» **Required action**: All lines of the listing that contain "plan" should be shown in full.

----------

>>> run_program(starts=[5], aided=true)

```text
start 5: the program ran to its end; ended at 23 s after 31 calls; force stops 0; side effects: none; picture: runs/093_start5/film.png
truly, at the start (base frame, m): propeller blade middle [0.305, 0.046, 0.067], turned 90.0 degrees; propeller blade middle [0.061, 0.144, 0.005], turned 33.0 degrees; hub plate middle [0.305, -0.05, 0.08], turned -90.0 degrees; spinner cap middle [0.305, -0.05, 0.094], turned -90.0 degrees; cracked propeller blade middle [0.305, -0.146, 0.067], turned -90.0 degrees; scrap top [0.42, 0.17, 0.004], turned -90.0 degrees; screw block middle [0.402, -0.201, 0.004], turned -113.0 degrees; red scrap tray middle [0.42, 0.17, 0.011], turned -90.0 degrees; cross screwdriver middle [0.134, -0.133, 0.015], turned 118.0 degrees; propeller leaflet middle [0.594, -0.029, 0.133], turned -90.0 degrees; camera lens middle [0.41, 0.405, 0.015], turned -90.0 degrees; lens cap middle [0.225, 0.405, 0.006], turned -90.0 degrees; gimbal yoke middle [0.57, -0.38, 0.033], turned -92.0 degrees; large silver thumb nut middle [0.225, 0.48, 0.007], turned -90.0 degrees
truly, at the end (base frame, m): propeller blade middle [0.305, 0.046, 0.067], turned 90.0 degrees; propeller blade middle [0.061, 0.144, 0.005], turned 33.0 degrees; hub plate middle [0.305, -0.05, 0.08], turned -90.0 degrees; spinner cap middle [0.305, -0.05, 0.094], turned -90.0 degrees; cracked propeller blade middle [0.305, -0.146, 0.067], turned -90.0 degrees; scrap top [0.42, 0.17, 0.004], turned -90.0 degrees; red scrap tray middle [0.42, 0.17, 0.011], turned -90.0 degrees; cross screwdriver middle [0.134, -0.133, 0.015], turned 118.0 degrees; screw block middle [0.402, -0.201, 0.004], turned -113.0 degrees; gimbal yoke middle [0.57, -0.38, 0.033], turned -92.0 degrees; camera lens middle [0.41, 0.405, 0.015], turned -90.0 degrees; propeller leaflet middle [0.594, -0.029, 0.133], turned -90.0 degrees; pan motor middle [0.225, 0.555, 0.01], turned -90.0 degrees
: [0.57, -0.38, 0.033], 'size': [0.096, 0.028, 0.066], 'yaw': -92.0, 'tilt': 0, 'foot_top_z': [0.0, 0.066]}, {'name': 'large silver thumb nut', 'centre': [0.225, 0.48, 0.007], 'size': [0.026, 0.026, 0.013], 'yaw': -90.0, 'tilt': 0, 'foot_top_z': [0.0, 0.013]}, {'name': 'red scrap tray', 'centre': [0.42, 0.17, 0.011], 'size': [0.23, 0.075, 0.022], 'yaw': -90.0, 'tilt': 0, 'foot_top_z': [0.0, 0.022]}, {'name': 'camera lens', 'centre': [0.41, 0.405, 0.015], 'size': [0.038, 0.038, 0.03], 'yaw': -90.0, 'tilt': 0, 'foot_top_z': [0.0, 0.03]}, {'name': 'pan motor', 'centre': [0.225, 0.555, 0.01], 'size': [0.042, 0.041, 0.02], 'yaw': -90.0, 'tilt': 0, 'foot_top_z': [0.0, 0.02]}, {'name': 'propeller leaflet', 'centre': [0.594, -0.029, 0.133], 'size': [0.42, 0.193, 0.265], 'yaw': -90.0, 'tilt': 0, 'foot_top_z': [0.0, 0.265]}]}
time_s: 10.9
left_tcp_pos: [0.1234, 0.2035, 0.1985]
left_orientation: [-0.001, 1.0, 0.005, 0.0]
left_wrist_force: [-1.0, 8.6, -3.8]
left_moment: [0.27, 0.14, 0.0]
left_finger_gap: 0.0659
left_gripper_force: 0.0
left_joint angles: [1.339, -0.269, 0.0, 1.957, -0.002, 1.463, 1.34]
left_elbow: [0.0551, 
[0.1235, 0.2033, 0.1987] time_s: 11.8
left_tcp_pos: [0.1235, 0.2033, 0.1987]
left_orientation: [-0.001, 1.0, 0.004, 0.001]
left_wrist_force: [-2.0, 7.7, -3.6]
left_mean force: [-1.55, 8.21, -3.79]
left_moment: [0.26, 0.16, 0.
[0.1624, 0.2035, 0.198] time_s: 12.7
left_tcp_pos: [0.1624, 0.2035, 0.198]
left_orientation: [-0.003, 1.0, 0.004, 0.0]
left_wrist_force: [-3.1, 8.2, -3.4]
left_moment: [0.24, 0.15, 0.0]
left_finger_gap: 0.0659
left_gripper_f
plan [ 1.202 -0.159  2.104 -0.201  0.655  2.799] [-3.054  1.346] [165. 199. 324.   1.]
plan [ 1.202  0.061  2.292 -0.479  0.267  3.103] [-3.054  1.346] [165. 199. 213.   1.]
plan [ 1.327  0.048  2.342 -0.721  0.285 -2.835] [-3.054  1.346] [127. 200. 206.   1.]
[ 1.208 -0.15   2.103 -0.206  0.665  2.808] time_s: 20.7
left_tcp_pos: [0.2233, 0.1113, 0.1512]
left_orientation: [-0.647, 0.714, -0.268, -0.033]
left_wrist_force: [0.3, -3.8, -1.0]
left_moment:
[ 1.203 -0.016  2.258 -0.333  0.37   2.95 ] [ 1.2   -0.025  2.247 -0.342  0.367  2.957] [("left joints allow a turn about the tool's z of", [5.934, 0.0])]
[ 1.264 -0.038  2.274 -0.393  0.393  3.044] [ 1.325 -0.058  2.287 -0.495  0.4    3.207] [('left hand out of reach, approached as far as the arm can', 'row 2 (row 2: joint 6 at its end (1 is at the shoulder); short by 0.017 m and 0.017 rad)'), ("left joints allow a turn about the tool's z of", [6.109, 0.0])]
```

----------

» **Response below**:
plan [ 1.202 -0.159  2.104 -0.201  0.655  2.799] [-3.054  1.346] [165. 199. 324.   1.]
plan [ 1.202  0.061  2.292 -0.479  0.267  3.103] [-3.054  1.346] [165. 199. 213.   1.]
plan [ 1.327  0.048  2.342 -0.721  0.285 -2.835] [-3.054  1.346] [127. 200. 206.   1.]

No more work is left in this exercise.